Cloud computing comprendre le fonctionnement
Crédit photo Joshua Sortino

Pour partir sur les mêmes bases, nous verrons la définition du cloud computing. En revanche, ce qui questionne le plus actuellement, est l’intérêt de cette solution cloud pour les entreprises.

De simple tendance on est passé sur une mutation profonde où de nombreux métiers sont facilités par des solutions en cloud computing.

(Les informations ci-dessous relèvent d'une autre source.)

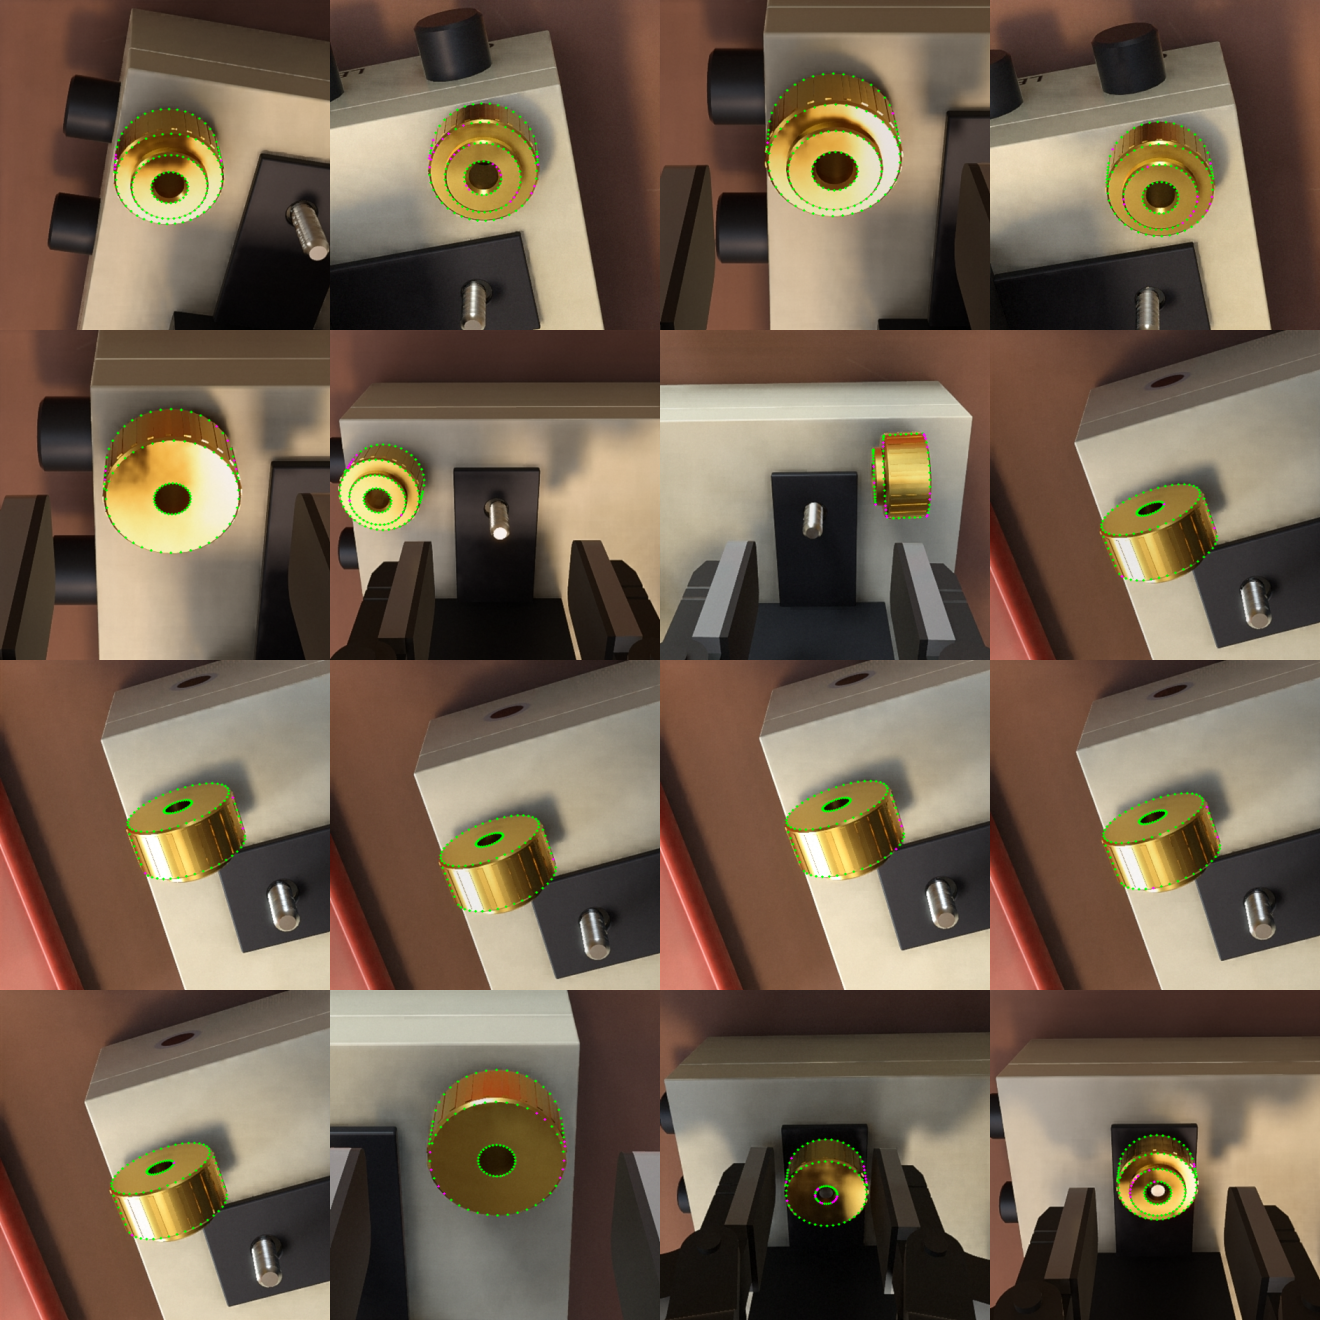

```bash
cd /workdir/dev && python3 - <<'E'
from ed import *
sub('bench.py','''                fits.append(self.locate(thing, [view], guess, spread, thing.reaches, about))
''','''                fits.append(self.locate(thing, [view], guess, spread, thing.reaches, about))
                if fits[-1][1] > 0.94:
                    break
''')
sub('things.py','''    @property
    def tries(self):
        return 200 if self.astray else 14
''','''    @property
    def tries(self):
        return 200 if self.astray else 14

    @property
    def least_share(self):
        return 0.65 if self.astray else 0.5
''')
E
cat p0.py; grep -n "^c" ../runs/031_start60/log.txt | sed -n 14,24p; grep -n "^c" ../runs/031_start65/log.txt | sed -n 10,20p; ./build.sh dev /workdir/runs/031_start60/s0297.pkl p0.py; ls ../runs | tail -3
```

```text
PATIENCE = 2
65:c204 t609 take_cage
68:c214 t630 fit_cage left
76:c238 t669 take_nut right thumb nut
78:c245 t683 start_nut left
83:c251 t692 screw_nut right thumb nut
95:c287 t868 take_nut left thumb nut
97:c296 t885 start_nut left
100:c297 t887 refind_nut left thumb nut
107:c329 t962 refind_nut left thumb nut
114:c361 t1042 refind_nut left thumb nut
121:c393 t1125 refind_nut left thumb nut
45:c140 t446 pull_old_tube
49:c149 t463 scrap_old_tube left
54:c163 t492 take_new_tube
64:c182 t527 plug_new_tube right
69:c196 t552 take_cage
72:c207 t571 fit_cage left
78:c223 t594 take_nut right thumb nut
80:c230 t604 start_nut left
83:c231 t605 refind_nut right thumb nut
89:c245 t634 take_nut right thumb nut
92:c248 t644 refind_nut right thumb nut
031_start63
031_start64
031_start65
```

Avec ces applications collaboratives, les coûts sont réduits et les temps de travail optimisés.

Le cloud en quelques chiffres : les entreprises investissent principalement dans un cloud public 70% et dans une solution SAAS (73,6 Mrds d$) mais la solution IAAS a la plus forte croissance selon It social. En 2018, 77% des entreprises avaient au moins un pied dans le cloud avec une application ou une partie de son infrastructure. Le cloud représente environ 30% du budget informatique d’une entreprise. Ces dernières ont principalement investi dans des solutions SAAS (48%), IAAS (30%) et PAAS (21%) selon le big data.

On vous dit tout sur le cloud et sur cette web intelligence !

Le cloud computing : son fonctionnement.

En quelques mots, qu’est-ce que le cloud ? Le fait d’accéder facilement et à tout moment à des données et des programmes depuis internet. Le stockage en ligne de serveurs, d’applications et de services est le cœur du cloud computing.

Qu’est-ce qu’on paie dans un service de cloud ? On paye à la demande sa consommation de puissance de calcul de serveurs ou de l’espace de stockage sans en posséder l’infrastructure technique.

En quoi le cloud est si révolutionnaire ? La technique d’externalisation n’est pas récente en revanche l’idée économique qui repose derrière est nouvelle. Un cloud de services n’a été envisagé que récemment.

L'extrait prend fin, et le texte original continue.